It’s hard to leave after lunch. Eve and Will are playing pirates, and four year old Captain Will is reluctant to lose his deckhand.
“You will come back, won’t you?” Steve asks Eve a little sternly.
She looks surprised. “Yes, that would be lovely. It’ll be quite a while though…”
“I think it would close the circle. And we’d love to see how you got on. How about this, within one year, you will come back?”
“One year, yes, that sounds do-able!” nods Eve, as they shake on it.
When we set off again Sharona and Will accompany us. We walk slowly so that our youngest companion’s little plump legs can keep up. I feel half impatient, half heartful at the privilege of having this wise little creature along with us.
Once they have turned back, we go on, following the lanes that will take us to Newton Abbot. I, out of habit, want to map read, Eve, wants to follow her nose, but we muddle along blending our rhythms.
“I keep the map out so I can track my progress as I go.” I explain.

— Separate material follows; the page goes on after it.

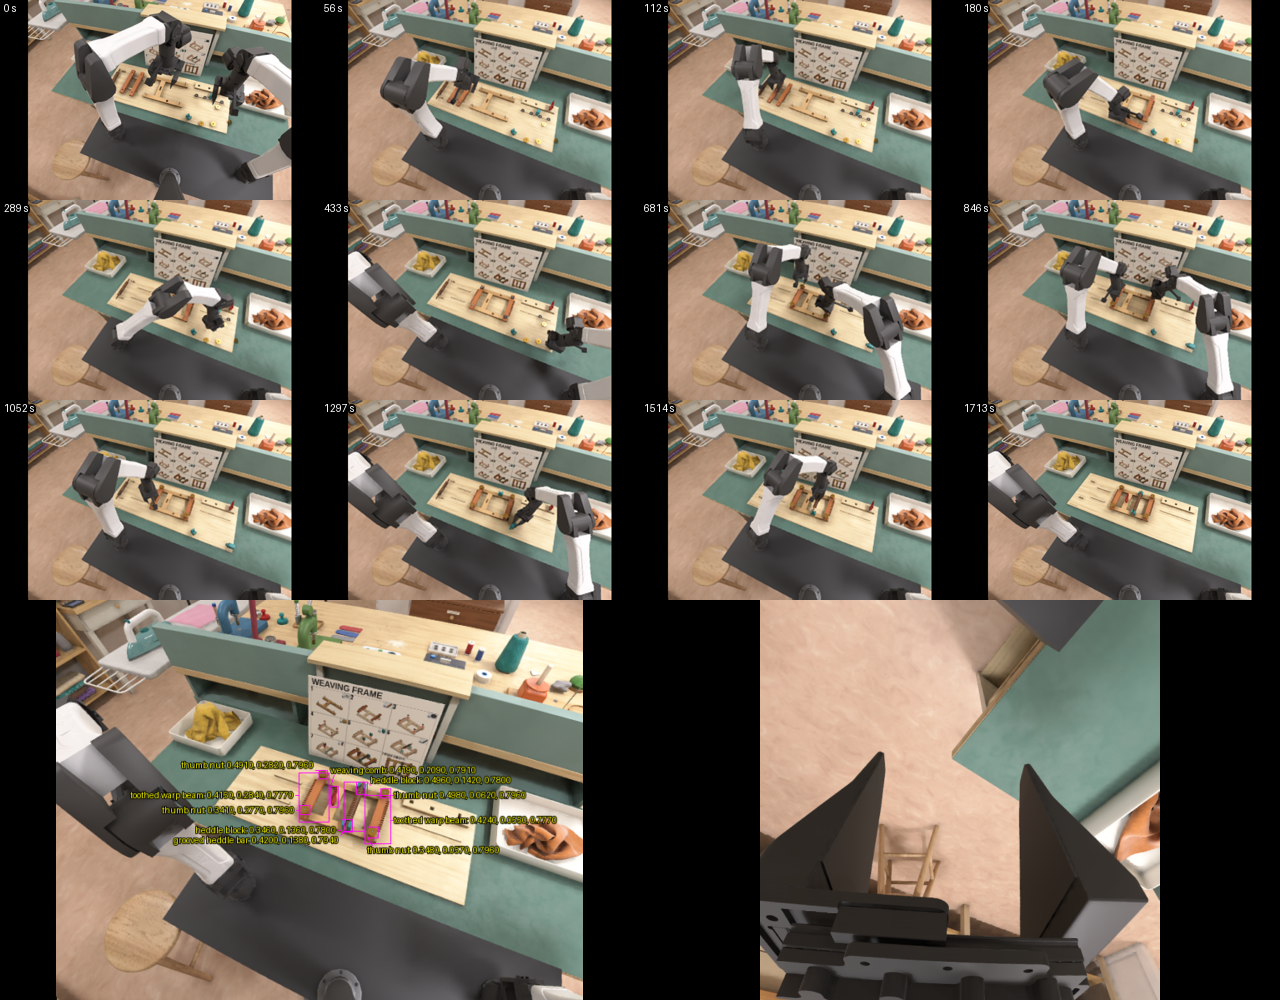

I have carried another of my books with me; it’s a gift for the proprietors of Samson’s farm, who hosted me on the first night of my walk, as a thank you. It’s getting late though, and I need to be able to get back home for work the next morning. Eve takes the book on with her, to present to them and, we hope, to be given somewhere to sleep.
Amongst youngsters on benches and shoppers to-ing and fro-ing between the nearby supermarket and the town centre, we sit and eat a snack. Eve get’s up and chalks a message on the pavement – Change the culture, not the Climate – with a picture of a smiling bee.
Eve and I take each other’s leave. It feels strange. She is the one to be walking on now; I am catching a bus back home. She lingers a moment; aware suddenly perhaps of the enormity of her undertaking, alone on the walk for the first time. I feel her aloneness yet know it is how it must be at this stage. I stand firm and wave, clutching the cuddly bee that is to go home to his owner, as Eve walks away from me headed for the road to Exeter, turning once or twice to wave. I watch until she is out of sight, crossing the road and disappearing round the corner.
It is Easter Sunday 2014 and the Buzz Tour has begun.